Mercy and Helena were the paintings I first saw of his,” said Ralph with hushed excitement. “What was the real-life Mercy like?”

“Her name was Maribelle. She was one of my best and dearest friends. She lived with us for many years and died shortly after Oscar. Well, I thought he didn’t do her justice at all in that painting! He missed the point of her, I thought. She was so much smarter than I ever was. We would talk about everything, she and I. He painted her as a singer. Is that not a cliché, a black woman singing?”

“What isn’t a cliché about black people when you get down to it?” Ralph said.

“She and I discussed religion, politics, art. We went through the radical age together, she and I, a housewife and a housekeeper. We sat in that apartment like two gerbils in a cage and we read the newspaper and listened to the radio and we discussed everything. We read Ms. magazine from the very first issue. We wanted to go to the big demonstrations, but we felt too self-conscious; we worried we’d get laughed at by the real protestors. But that didn’t mean we weren’t aware! We heard about other women having consciousness-raising groups. We weren’t that formal about it, but we had our own sort of ongoing discussion group, Maribelle and I. And Maxine would come over, of course. She really spiced up the conversation. Her life was so different from ours.”

“Oscar must have been there a lot of the time, too. What did he make of all this?”

“We waited on him and didn’t rock any boats. It never occurred to me to try to change anything in my own life. But oh, I admired those women who just left their husbands and went off on their own! A lot of them with children, to graduate school and into the work world! Maribelle was one of them, but she never saw herself that way.”

“Did she sing a lot?”

“Only around the house. Ethan liked her voice.”

“So it wasn’t out of the blue for him to paint her singing.”

“Oh no! She was singing while she was posing for him.”

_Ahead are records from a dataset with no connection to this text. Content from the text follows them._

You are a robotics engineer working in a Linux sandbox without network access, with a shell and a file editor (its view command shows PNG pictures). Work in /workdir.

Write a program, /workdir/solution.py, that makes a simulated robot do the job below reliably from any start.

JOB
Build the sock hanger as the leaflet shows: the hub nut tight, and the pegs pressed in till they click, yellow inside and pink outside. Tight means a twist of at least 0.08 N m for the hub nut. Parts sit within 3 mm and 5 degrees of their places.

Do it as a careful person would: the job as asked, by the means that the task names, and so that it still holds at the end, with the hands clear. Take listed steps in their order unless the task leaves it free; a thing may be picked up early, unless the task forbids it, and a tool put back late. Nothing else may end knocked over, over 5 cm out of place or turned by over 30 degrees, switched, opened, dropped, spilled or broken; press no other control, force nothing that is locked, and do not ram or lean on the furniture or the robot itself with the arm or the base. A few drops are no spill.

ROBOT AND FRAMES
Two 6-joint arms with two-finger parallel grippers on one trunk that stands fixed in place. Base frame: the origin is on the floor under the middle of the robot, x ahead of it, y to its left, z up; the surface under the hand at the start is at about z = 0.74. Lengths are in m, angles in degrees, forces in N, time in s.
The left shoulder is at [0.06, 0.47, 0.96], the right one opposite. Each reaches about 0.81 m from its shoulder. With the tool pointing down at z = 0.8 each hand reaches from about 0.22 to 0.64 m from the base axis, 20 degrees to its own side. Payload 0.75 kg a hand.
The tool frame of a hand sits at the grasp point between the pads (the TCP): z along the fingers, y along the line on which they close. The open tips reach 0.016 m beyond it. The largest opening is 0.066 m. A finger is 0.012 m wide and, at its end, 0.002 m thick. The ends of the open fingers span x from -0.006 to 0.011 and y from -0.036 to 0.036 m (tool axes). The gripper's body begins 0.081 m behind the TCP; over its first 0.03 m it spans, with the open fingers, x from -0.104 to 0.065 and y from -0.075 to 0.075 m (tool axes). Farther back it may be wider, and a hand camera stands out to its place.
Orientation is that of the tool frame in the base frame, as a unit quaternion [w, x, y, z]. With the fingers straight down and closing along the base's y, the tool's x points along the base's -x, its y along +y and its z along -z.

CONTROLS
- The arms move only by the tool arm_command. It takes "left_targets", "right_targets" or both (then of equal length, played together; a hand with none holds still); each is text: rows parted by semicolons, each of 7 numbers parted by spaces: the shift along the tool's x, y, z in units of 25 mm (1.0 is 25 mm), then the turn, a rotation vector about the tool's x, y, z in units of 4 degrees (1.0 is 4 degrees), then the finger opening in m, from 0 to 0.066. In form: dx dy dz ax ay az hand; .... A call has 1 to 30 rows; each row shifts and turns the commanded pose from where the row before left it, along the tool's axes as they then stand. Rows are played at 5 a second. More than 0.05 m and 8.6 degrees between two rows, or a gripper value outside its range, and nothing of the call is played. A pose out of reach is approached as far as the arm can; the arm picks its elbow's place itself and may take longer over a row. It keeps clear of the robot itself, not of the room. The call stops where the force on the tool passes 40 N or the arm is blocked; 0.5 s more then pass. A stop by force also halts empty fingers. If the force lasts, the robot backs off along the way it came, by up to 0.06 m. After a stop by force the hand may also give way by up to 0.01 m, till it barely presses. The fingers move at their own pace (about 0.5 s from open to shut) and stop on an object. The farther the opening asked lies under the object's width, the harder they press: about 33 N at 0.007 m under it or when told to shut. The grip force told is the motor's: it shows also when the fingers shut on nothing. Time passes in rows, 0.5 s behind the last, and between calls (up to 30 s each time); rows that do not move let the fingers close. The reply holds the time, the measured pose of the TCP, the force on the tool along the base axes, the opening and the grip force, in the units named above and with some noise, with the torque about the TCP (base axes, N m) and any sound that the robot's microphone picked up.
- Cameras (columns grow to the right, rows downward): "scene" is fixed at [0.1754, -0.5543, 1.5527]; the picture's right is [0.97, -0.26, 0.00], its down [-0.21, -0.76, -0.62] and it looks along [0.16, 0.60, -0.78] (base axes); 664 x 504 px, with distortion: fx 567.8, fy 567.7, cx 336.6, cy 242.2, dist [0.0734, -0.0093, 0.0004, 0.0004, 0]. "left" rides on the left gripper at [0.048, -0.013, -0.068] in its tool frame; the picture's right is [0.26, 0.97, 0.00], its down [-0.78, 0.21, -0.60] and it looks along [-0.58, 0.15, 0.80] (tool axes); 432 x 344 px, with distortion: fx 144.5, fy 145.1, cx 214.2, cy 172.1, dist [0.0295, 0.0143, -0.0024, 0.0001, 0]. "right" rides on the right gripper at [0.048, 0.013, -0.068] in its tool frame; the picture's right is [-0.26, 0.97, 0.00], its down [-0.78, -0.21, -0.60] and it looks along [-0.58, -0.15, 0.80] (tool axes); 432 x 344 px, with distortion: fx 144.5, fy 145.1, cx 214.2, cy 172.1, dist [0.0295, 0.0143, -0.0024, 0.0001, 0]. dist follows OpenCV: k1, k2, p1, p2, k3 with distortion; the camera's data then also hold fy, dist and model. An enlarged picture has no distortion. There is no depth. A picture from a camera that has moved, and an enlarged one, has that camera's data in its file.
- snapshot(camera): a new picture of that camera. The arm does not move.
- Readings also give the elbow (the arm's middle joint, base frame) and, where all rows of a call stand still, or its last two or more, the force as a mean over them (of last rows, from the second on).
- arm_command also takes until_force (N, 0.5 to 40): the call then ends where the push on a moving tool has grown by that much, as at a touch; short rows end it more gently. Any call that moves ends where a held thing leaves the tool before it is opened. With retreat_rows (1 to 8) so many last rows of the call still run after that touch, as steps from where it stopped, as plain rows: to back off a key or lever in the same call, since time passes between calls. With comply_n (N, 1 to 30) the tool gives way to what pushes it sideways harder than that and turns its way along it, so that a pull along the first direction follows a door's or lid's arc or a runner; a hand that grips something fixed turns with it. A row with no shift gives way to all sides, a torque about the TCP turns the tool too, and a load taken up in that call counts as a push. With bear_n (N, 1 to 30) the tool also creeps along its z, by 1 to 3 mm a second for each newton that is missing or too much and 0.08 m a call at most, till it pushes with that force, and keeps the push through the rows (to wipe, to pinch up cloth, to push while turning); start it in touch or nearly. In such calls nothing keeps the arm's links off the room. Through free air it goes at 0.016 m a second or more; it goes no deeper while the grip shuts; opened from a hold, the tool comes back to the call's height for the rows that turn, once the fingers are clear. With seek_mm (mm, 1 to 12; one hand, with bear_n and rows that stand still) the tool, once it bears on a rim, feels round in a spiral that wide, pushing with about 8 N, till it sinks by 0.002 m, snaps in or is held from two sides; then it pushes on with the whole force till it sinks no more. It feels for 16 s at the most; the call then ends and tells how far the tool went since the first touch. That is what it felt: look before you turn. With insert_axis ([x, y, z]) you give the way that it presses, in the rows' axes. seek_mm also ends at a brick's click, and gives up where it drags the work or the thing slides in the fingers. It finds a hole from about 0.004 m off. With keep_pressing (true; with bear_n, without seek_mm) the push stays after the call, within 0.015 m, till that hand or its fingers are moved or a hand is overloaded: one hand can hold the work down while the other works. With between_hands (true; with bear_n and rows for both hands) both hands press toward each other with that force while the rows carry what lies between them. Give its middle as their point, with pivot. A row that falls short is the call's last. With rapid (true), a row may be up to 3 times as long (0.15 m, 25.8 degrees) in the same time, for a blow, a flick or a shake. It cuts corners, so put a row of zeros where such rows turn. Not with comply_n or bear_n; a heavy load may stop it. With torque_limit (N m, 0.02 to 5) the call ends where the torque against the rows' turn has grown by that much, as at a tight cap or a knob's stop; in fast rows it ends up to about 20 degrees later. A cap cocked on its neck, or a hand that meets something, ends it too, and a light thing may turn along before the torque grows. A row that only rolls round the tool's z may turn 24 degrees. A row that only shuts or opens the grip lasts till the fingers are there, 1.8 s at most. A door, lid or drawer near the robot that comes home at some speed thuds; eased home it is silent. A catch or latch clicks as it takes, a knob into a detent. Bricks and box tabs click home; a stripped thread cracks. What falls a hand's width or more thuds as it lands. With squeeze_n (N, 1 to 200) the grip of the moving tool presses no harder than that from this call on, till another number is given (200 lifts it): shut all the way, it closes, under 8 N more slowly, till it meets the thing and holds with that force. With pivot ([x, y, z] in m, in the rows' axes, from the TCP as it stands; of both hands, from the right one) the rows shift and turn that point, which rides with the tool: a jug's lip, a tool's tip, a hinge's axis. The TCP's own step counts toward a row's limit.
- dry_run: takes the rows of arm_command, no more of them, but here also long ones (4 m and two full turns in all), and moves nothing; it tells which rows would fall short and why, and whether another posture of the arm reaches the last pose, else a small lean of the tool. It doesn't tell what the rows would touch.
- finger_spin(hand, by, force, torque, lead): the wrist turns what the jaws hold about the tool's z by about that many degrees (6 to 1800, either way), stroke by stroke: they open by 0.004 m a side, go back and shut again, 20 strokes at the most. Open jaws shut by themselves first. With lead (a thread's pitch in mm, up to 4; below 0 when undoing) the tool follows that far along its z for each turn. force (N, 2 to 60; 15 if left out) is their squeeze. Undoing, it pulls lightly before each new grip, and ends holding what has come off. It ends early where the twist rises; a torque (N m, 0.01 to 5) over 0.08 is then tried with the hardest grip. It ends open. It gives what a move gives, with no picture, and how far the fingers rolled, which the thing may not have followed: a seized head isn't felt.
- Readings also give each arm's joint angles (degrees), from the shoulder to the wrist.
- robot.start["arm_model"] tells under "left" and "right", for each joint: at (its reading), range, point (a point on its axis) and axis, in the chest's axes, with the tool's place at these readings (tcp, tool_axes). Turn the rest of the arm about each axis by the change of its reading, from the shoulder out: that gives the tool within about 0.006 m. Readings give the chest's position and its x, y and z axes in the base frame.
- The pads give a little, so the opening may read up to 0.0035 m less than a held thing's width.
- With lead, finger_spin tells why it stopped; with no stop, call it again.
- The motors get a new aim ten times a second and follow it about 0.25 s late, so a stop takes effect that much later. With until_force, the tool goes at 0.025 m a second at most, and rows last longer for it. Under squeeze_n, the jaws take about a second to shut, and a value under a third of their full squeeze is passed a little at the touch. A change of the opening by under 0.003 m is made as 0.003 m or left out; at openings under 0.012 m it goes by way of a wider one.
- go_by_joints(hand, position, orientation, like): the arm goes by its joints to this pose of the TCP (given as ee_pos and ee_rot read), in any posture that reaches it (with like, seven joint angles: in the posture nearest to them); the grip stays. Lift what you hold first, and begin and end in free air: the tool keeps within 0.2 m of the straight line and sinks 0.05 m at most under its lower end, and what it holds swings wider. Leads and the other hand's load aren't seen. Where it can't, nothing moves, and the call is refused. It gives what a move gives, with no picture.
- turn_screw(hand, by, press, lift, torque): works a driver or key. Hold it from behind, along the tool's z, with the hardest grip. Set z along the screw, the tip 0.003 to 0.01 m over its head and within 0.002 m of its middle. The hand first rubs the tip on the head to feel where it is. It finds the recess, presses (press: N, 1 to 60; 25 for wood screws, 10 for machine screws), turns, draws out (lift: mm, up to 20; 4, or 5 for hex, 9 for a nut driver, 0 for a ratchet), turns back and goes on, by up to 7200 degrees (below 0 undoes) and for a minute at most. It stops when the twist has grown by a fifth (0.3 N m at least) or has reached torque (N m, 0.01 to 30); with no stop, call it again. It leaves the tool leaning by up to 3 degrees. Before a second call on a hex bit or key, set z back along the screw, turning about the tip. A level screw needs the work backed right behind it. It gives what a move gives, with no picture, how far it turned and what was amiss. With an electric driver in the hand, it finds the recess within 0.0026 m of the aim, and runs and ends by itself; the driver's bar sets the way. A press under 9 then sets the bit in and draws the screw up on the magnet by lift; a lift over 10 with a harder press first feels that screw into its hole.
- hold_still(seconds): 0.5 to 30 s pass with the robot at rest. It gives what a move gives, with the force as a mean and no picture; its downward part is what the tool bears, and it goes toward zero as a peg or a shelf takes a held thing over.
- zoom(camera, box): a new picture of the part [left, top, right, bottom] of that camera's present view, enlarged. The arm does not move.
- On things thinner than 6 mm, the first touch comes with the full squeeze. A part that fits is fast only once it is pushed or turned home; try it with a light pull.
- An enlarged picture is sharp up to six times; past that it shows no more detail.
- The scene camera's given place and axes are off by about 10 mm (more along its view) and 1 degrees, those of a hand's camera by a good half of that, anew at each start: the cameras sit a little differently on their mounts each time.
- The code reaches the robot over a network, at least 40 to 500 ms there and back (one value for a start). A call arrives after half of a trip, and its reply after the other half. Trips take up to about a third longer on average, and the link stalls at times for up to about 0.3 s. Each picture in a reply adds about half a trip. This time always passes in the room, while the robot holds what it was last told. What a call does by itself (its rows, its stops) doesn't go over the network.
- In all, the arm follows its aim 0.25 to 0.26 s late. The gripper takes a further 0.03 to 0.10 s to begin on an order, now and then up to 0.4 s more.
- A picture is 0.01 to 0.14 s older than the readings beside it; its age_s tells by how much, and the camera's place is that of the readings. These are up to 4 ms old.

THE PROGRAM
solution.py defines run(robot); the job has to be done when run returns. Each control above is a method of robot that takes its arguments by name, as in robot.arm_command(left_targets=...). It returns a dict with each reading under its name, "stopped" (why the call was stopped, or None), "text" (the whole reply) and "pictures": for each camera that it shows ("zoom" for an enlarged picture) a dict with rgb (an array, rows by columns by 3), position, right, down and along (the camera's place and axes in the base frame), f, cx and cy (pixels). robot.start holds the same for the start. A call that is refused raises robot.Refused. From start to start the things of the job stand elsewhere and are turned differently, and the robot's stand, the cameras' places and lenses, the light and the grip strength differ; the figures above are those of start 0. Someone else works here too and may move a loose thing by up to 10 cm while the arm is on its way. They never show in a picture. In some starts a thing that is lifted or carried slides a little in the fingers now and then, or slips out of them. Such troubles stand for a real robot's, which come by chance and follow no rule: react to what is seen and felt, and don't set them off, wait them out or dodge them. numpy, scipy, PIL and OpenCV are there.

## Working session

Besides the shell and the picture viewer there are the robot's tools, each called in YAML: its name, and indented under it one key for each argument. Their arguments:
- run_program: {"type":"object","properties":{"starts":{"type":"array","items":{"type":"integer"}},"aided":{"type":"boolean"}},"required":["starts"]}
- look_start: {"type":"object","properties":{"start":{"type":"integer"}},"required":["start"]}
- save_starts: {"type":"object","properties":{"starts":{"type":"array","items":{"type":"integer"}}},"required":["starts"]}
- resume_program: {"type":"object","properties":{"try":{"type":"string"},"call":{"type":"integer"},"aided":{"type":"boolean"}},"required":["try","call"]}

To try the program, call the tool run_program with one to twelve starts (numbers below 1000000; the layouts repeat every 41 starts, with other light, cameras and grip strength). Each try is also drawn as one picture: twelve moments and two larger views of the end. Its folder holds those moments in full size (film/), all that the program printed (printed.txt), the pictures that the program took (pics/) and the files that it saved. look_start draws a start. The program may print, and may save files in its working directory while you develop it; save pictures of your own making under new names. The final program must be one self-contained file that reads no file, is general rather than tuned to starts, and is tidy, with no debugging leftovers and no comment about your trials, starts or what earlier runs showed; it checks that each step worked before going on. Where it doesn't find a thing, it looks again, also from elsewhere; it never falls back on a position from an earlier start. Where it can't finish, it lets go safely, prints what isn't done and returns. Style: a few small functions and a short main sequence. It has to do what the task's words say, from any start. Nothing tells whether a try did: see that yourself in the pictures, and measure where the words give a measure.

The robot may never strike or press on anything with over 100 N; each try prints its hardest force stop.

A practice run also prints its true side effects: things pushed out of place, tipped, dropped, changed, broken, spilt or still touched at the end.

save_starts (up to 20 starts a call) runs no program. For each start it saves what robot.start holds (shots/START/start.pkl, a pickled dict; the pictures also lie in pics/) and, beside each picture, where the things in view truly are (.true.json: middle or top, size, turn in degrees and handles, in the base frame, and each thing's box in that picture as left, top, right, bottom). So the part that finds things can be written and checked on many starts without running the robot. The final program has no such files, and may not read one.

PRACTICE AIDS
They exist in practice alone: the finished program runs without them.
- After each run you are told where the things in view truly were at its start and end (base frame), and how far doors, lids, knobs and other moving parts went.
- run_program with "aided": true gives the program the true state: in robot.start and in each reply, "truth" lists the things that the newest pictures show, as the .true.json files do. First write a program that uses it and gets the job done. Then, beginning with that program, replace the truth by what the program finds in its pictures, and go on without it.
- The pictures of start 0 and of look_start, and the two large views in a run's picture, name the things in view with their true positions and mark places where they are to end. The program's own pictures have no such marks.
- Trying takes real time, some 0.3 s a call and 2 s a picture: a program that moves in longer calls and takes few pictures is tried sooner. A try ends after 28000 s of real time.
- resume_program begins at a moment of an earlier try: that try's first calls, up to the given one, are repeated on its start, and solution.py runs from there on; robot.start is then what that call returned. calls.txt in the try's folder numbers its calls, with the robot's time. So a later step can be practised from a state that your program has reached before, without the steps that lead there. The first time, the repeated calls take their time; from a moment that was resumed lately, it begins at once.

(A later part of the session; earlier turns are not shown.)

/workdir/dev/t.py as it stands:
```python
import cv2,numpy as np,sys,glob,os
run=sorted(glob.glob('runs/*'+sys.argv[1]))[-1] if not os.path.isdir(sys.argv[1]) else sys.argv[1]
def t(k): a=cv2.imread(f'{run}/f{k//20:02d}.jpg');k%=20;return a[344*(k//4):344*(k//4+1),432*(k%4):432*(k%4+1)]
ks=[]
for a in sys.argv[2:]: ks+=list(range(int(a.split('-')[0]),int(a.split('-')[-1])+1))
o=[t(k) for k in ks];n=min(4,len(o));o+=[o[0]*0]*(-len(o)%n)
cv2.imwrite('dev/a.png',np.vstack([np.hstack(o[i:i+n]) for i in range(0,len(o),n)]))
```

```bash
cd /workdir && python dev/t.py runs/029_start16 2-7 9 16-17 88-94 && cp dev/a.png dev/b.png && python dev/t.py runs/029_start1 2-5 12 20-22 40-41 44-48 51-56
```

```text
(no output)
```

“Then how did he miss the point of her?”

She picked up her wineglass and said abruptly, “Is this wine supposed to be so fizzy?”

Ralph swirled the wine around in his glass very fast, keeping the glass on the table, then lifted it to his mouth and inhaled before he tasted it. “It tastes excellent,” he said, puzzled. “Spot-on, in fact.”

“Oh,” she said. She took another sip, determined to choke it down and not look like a schnook. “He missed the point of her,” she said, “because he didn’t really know her. He didn’t take the trouble to know her. Not out of racism, but because to him, it must have been like when he painted me, and why I didn’t let him paint me after a couple of times. The way he looked at you while he was painting you…”

Ralph compressed his lips uncomfortably, glanced down at the napkin in his lap, then looked up at Abigail again. “How was that?” he asked patiently.

“As if he were using you for his own ends,” Abigail replied shortly, having strongly sensed Ralph’s distaste for this topic. She sighed and tried another sip of wine. It tasted exactly as horrible as it had on her first sip. Well, the food would arrive soon, and then she could busy herself with a good lunch.

“But he was famous for not doing that,” said Ralph.

“Well, of course,” said Abigail, immediately regretting having said anything negative about Oscar, the way they’d all agreed they wouldn’t. It was funny, the way she felt so loyal and loving toward him in her heart but came out with critical-sounding things when the biographers started asking about him. “That’s right. I don’t know why I felt that way. Maybe it was all in my head. And also, he was my husband. It was probably very different to model for him if you didn’t know him that well. Are you a painter?”

“No,” said Ralph, “not at all. Just a writer and an appreciator.”

“You have a degree in art history, I think you said?”

“A master’s,” he said modestly, “from Columbia, and I’m thinking of going back for my Ph.D. I’d like to be a college professor, ultimately.”